A_total is the total heat exchange surface area.
Eff(h) is the fin efficiency, in percent values, tabulated against different convective heat transfer coefficients. The fin efficiency is the actual heat dissipated by the fin divided by the heat it would dissipate if all its volume was at the case temperature. This value depends on fin geometry and fin thermal conductivity.

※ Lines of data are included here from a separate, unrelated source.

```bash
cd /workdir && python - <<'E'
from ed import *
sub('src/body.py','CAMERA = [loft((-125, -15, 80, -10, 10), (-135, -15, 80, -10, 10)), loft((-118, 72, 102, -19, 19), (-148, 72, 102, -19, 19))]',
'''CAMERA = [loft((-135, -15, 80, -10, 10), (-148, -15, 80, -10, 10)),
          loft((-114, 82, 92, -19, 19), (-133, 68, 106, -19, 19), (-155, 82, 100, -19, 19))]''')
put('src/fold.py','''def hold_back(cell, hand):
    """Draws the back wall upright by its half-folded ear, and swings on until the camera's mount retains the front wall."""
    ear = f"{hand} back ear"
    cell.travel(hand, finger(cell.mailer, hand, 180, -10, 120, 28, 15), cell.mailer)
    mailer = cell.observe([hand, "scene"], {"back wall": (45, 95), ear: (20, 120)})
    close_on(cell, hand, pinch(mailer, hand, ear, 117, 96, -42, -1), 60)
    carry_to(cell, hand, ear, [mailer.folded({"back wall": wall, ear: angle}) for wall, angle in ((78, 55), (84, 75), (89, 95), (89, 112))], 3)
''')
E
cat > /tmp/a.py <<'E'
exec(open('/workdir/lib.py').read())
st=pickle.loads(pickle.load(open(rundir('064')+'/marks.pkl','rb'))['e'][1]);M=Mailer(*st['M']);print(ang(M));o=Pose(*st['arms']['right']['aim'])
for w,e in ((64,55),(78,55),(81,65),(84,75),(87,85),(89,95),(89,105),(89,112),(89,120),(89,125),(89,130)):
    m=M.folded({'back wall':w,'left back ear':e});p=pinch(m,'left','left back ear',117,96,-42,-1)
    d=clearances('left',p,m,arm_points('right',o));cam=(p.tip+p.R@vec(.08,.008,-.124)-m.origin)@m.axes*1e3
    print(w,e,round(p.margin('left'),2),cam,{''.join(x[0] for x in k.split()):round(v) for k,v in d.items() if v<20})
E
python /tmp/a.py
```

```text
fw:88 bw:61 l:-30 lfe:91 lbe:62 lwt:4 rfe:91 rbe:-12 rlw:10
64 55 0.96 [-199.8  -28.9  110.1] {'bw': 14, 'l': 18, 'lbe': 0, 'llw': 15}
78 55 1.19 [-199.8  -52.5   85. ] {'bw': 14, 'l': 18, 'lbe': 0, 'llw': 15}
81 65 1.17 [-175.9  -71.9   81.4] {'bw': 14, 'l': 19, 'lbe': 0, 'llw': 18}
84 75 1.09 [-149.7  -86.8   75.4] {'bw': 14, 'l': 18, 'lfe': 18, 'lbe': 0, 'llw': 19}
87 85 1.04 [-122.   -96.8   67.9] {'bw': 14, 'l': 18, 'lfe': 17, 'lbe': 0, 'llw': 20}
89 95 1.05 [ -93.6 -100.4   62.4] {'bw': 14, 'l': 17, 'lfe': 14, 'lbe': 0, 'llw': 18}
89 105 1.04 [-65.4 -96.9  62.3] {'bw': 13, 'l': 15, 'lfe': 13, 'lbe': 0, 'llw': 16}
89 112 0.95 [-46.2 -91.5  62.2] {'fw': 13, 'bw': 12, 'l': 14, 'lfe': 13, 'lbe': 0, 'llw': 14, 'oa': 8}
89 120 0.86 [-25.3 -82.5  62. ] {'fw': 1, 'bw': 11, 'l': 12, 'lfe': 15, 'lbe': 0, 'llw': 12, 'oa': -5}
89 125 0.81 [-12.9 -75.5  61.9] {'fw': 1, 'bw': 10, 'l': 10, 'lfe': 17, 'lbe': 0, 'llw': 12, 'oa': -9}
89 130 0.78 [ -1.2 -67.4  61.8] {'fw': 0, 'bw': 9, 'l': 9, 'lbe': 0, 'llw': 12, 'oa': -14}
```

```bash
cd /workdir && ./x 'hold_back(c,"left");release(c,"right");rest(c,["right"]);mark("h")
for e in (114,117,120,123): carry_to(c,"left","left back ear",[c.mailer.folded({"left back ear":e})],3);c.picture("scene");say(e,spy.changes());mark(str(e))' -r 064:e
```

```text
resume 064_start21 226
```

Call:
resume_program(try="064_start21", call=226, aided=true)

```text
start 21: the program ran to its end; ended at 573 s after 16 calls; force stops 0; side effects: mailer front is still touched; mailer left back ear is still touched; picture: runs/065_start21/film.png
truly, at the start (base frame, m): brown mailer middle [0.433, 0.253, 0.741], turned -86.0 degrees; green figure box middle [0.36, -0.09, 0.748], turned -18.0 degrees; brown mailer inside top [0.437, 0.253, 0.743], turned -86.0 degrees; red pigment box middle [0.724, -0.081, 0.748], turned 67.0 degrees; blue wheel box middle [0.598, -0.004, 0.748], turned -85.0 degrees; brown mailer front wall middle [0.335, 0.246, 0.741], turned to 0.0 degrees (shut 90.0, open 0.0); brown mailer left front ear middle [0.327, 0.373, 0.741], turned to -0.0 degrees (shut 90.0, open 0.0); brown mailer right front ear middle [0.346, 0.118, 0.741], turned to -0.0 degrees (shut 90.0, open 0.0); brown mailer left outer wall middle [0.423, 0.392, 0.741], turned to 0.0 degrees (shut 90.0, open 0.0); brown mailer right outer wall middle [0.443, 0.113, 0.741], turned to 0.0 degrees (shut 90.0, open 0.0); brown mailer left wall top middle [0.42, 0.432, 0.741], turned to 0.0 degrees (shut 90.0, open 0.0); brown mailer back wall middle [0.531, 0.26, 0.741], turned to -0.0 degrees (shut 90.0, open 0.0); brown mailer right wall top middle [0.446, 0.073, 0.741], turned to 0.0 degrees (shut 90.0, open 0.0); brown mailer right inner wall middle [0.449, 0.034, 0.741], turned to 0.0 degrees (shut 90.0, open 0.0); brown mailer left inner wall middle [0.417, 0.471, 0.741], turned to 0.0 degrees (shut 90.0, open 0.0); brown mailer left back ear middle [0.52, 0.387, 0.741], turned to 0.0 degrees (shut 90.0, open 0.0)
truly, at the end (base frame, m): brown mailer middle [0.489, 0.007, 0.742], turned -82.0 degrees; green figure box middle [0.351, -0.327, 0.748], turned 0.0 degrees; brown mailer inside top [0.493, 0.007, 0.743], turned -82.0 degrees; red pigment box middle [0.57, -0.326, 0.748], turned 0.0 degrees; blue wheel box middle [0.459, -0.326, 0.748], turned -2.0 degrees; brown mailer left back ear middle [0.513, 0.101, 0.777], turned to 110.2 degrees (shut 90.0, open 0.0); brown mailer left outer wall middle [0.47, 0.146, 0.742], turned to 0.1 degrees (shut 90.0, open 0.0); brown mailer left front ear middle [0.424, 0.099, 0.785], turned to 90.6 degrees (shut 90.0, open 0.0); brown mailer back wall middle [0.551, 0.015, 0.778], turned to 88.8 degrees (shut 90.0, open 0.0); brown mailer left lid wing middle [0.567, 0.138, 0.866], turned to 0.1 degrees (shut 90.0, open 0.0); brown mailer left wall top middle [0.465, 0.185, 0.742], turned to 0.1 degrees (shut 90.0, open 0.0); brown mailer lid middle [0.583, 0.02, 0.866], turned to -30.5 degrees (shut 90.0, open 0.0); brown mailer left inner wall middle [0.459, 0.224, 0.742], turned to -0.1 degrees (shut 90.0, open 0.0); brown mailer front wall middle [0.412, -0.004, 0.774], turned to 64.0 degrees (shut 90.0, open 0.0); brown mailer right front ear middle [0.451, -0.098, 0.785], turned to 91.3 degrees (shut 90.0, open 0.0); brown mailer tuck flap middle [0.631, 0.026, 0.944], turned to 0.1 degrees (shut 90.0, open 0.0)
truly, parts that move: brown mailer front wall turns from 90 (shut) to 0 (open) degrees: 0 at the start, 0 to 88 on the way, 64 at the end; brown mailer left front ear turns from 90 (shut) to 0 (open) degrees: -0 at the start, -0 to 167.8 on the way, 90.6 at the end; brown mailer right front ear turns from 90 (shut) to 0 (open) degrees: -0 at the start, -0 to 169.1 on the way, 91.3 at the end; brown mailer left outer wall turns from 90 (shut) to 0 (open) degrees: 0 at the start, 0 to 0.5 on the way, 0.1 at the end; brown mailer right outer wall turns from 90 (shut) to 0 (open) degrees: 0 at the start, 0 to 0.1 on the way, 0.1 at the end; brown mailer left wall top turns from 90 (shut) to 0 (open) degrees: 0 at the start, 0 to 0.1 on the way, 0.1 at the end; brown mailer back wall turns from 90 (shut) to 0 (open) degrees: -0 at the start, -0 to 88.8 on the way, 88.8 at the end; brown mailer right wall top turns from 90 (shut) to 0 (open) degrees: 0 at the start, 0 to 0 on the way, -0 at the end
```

Parameterization: Assume Rectangular Parallel Fins

If you set the Parameterization parameter to Assume rectangular parallel fins, the block uses this equation to calculate the dissipated heat:

$Q_{d i s s i p a t e d} = h (v_{f l u i d}, Δ T) \cdot A_{t o t a l} \cdot \frac{E f f (h)}{100} \cdot (T_{h e a t s i n k} - T_{a m b i e n t}),$

where:

$h (v_{f l u i d}, Δ T) = h_{n a t u r a l} (Δ T) + h_{f o r c e d} (v_{f l u i d})$
$h_{n a t u r a l} (Δ T) = \frac{k_{f l u i d}}{H} {(0.825 + \frac{0.387 R a_{H}^{1 / 6}}{{(1 + {(\frac{0.492}{\Pr})}^{9 / 16})}^{8 / 27}})}^{2}$
$h_{f o r c e d} (v_{f l u i d}) = \frac{k_{f l u i d}}{b} {(\frac{1}{{(\frac{Re \Pr}{2})}^{3}} + \frac{1}{{(0.664 \sqrt{Re} \Pr^{0.33} \sqrt{1 + \frac{3.65}{\sqrt{Re}}})}^{3}})}^{- 0.33}$
$R a_{H} = \frac{g β}{ν α} H^{3} a b s (Δ T)$ is the Rayleigh number.
$Re = \frac{b^{2}}{ν d} a b s (v_{f l u i d})$ is the Reynolds number.
g = 9.81 m/s² is the acceleration of gravity.
β is the coefficient of volume thermal expansion of the fluid.
ν is the fluid kinematic viscosity.
α is the fluid thermal diffusivity.
k_fluid is the fluid thermal conductivity.
H is the fin height.
d is the fin depth.
t is the fin thickness.
b is the gap between fins.

If one side of size t x d is welded in the base, this equation calculates the total heat exchange area:

$A_{t o t a l} = (2 H (d + t) + d t) N .$

Then this equation computes the efficiency of a rectangular fin:

$E f f (h) = 100 \frac{\tanh (\sqrt{\frac{2 h}{k t}} H)}{\sqrt{\frac{2 h}{k t}} H}$

where k is the fin thermal conductivity.

Examples

Optimize Liquid Cooling System of Inverter

Analyze the performance of a liquid cooling system for a three-phase inverter. To find the steady-state temperatures and losses, you first run detailed and reduced order models (ROM). Then you compute the optimal size of the heatsink that maximizes the inverter efficiency and minimizes the lifetime cost.

Open Live Script

Ports

Input

expand all

v — Flow speed
physical

Physical input port associated with the flow speed.

Dependencies

To enable this port, set Convection to Forced - specify flow speed.

Conserving

expand all

A — Ambient temperature
thermal

Thermal conserving port associated with the ambient temperature.

C — Case
thermal

Thermal conserving port associated with the case.

Parameters

expand all

Steady State

Parameterization — Parameterization type
`Assume rectangular parallel fins` (default) | `Datasheet` | `Tabulated convection and fin efficiency`

Whether to parameterize the block as a function of rectangular parallel fins, datasheet, or tabulated convection and fin efficiency.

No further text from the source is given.